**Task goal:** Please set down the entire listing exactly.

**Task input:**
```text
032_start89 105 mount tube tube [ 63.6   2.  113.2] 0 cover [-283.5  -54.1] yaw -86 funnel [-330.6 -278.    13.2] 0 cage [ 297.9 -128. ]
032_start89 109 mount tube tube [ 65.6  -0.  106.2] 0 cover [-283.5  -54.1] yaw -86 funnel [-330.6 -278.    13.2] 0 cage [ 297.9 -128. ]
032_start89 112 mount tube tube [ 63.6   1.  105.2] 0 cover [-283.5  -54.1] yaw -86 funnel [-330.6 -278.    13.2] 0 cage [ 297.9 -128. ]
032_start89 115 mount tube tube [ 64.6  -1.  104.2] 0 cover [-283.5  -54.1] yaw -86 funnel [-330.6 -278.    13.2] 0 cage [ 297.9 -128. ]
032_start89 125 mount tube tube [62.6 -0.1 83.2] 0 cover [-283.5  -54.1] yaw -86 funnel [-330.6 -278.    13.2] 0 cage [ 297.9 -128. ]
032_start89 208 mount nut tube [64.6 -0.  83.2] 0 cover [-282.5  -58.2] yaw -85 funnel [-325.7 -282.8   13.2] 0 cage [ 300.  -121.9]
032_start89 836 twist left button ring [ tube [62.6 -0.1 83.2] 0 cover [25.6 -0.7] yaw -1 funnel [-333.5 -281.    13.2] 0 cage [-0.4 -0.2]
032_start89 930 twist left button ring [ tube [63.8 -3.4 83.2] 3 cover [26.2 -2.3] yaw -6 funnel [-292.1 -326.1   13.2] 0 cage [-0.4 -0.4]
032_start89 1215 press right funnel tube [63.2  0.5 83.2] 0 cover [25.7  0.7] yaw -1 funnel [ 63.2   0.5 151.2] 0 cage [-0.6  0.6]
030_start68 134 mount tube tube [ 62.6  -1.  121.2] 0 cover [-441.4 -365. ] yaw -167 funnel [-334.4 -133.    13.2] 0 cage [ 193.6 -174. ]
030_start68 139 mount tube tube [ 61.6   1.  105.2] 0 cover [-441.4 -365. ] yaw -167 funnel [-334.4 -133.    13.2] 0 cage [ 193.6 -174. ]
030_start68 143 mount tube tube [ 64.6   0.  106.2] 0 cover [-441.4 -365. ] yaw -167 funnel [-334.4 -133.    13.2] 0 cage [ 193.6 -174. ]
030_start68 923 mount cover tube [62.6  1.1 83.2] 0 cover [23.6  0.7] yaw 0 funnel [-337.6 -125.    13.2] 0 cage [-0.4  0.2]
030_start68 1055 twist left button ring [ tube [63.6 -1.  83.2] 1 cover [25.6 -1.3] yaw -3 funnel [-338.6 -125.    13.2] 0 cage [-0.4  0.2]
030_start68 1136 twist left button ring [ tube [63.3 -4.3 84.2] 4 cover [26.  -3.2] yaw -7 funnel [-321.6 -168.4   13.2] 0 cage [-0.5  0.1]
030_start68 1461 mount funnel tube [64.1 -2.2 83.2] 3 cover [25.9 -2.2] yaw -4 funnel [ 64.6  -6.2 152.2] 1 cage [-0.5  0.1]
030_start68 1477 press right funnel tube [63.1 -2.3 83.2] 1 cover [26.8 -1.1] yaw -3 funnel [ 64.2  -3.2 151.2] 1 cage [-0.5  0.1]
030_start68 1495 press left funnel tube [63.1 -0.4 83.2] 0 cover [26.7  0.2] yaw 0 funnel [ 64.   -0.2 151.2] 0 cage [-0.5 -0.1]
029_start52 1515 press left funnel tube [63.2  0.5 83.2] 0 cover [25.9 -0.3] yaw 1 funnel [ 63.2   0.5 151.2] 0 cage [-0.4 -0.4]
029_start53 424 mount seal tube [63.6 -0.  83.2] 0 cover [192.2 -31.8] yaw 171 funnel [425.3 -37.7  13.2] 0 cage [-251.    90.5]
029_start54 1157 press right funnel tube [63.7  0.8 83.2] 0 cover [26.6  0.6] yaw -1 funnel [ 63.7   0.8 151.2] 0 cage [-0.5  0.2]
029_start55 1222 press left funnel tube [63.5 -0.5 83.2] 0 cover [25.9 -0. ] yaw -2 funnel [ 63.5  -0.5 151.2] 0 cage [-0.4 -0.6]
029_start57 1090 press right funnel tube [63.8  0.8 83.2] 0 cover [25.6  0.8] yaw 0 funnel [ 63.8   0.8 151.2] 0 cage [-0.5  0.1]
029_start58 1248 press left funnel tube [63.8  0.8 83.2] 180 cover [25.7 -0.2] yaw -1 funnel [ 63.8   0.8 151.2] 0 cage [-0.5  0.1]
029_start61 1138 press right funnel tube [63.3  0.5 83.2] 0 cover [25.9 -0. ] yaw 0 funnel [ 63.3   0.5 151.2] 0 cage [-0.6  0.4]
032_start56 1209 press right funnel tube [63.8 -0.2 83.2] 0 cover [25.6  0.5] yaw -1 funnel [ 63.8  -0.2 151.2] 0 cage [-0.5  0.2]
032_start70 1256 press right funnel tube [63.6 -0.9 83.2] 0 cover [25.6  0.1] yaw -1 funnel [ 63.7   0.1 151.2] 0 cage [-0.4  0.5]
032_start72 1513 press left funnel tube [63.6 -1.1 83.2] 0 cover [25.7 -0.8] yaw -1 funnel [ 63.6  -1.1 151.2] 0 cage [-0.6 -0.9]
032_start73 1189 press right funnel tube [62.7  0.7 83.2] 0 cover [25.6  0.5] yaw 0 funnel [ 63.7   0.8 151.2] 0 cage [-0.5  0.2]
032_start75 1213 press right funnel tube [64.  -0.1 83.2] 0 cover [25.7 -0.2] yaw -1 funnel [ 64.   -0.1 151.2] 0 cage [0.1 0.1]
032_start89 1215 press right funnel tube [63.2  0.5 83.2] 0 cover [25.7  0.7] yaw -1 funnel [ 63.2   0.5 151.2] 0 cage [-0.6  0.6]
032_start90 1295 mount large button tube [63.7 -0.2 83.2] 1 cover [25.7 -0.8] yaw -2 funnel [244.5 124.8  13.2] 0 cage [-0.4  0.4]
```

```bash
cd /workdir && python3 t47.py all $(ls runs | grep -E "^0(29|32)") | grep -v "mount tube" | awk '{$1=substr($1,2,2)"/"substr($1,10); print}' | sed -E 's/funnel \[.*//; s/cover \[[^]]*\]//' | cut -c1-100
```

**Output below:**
```text
032_start89 105 mount tube tube [ 63.6   2.  113.2] 0 cover [-283.5  -54.1] yaw -86 funnel [-330.6 -278.    13.2] 0 cage [ 297.9 -128. ]
032_start89 109 mount tube tube [ 65.6  -0.  106.2] 0 cover [-283.5  -54.1] yaw -86 funnel [-330.6 -278.    13.2] 0 cage [ 297.9 -128. ]
032_start89 112 mount tube tube [ 63.6   1.  105.2] 0 cover [-283.5  -54.1] yaw -86 funnel [-330.6 -278.    13.2] 0 cage [ 297.9 -128. ]
032_start89 115 mount tube tube [ 64.6  -1.  104.2] 0 cover [-283.5  -54.1] yaw -86 funnel [-330.6 -278.    13.2] 0 cage [ 297.9 -128. ]
032_start89 125 mount tube tube [62.6 -0.1 83.2] 0 cover [-283.5  -54.1] yaw -86 funnel [-330.6 -278.    13.2] 0 cage [ 297.9 -128. ]
032_start89 208 mount nut tube [64.6 -0.  83.2] 0 cover [-282.5  -58.2] yaw -85 funnel [-325.7 -282.8   13.2] 0 cage [ 300.  -121.9]
032_start89 836 twist left button ring [ tube [62.6 -0.1 83.2] 0 cover [25.6 -0.7] yaw -1 funnel [-333.5 -281.    13.2] 0 cage [-0.4 -0.2]
032_start89 930 twist left button ring [ tube [63.8 -3.4 83.2] 3 cover [26.2 -2.3] yaw -6 funnel [-292.1 -326.1   13.2] 0 cage [-0.4 -0.4]
032_start89 1215 press right funnel tube [63.2  0.5 83.2] 0 cover [25.7  0.7] yaw -1 funnel [ 63.2   0.5 151.2] 0 cage [-0.6  0.6]
030_start68 134 mount tube tube [ 62.6  -1.  121.2] 0 cover [-441.4 -365. ] yaw -167 funnel [-334.4 -133.    13.2] 0 cage [ 193.6 -174. ]
030_start68 139 mount tube tube [ 61.6   1.  105.2] 0 cover [-441.4 -365. ] yaw -167 funnel [-334.4 -133.    13.2] 0 cage [ 193.6 -174. ]
030_start68 143 mount tube tube [ 64.6   0.  106.2] 0 cover [-441.4 -365. ] yaw -167 funnel [-334.4 -133.    13.2] 0 cage [ 193.6 -174. ]
030_start68 923 mount cover tube [62.6  1.1 83.2] 0 cover [23.6  0.7] yaw 0 funnel [-337.6 -125.    13.2] 0 cage [-0.4  0.2]
030_start68 1055 twist left button ring [ tube [63.6 -1.  83.2] 1 cover [25.6 -1.3] yaw -3 funnel [-338.6 -125.    13.2] 0 cage [-0.4  0.2]
030_start68 1136 twist left button ring [ tube [63.3 -4.3 84.2] 4 cover [26.  -3.2] yaw -7 funnel [-321.6 -168.4   13.2] 0 cage [-0.5  0.1]
030_start68 1461 mount funnel tube [64.1 -2.2 83.2] 3 cover [25.9 -2.2] yaw -4 funnel [ 64.6  -6.2 152.2] 1 cage [-0.5  0.1]
030_start68 1477 press right funnel tube [63.1 -2.3 83.2] 1 cover [26.8 -1.1] yaw -3 funnel [ 64.2  -3.2 151.2] 1 cage [-0.5  0.1]
030_start68 1495 press left funnel tube [63.1 -0.4 83.2] 0 cover [26.7  0.2] yaw 0 funnel [ 64.   -0.2 151.2] 0 cage [-0.5 -0.1]
029_start52 1515 press left funnel tube [63.2  0.5 83.2] 0 cover [25.9 -0.3] yaw 1 funnel [ 63.2   0.5 151.2] 0 cage [-0.4 -0.4]
029_start53 424 mount seal tube [63.6 -0.  83.2] 0 cover [192.2 -31.8] yaw 171 funnel [425.3 -37.7  13.2] 0 cage [-251.    90.5]
029_start54 1157 press right funnel tube [63.7  0.8 83.2] 0 cover [26.6  0.6] yaw -1 funnel [ 63.7   0.8 151.2] 0 cage [-0.5  0.2]
029_start55 1222 press left funnel tube [63.5 -0.5 83.2] 0 cover [25.9 -0. ] yaw -2 funnel [ 63.5  -0.5 151.2] 0 cage [-0.4 -0.6]
029_start57 1090 press right funnel tube [63.8  0.8 83.2] 0 cover [25.6  0.8] yaw 0 funnel [ 63.8   0.8 151.2] 0 cage [-0.5  0.1]
029_start58 1248 press left funnel tube [63.8  0.8 83.2] 180 cover [25.7 -0.2] yaw -1 funnel [ 63.8   0.8 151.2] 0 cage [-0.5  0.1]
029_start61 1138 press right funnel tube [63.3  0.5 83.2] 0 cover [25.9 -0. ] yaw 0 funnel [ 63.3   0.5 151.2] 0 cage [-0.6  0.4]
032_start56 1209 press right funnel tube [63.8 -0.2 83.2] 0 cover [25.6  0.5] yaw -1 funnel [ 63.8  -0.2 151.2] 0 cage [-0.5  0.2]
032_start70 1256 press right funnel tube [63.6 -0.9 83.2] 0 cover [25.6  0.1] yaw -1 funnel [ 63.7   0.1 151.2] 0 cage [-0.4  0.5]
032_start72 1513 press left funnel tube [63.6 -1.1 83.2] 0 cover [25.7 -0.8] yaw -1 funnel [ 63.6  -1.1 151.2] 0 cage [-0.6 -0.9]
032_start73 1189 press right funnel tube [62.7  0.7 83.2] 0 cover [25.6  0.5] yaw 0 funnel [ 63.7   0.8 151.2] 0 cage [-0.5  0.2]
032_start75 1213 press right funnel tube [64.  -0.1 83.2] 0 cover [25.7 -0.2] yaw -1 funnel [ 64.   -0.1 151.2] 0 cage [0.1 0.1]
032_start89 1215 press right funnel tube [63.2  0.5 83.2] 0 cover [25.7  0.7] yaw -1 funnel [ 63.2   0.5 151.2] 0 cage [-0.6  0.6]
032_start90 1295 mount large button tube [63.7 -0.2 83.2] 1 cover [25.7 -0.8] yaw -2 funnel [244.5 124.8  13.2] 0 cage [-0.4  0.4]
```

```bash
cd /workdir && python3 t47.py all $(ls runs | grep -E "^0(29|32)") | grep -v "mount tube" | awk '{$1=substr($1,2,2)"/"substr($1,10); print}' | sed -E 's/funnel \[.*//; s/cover \[[^]]*\]//' | cut -c1-100
```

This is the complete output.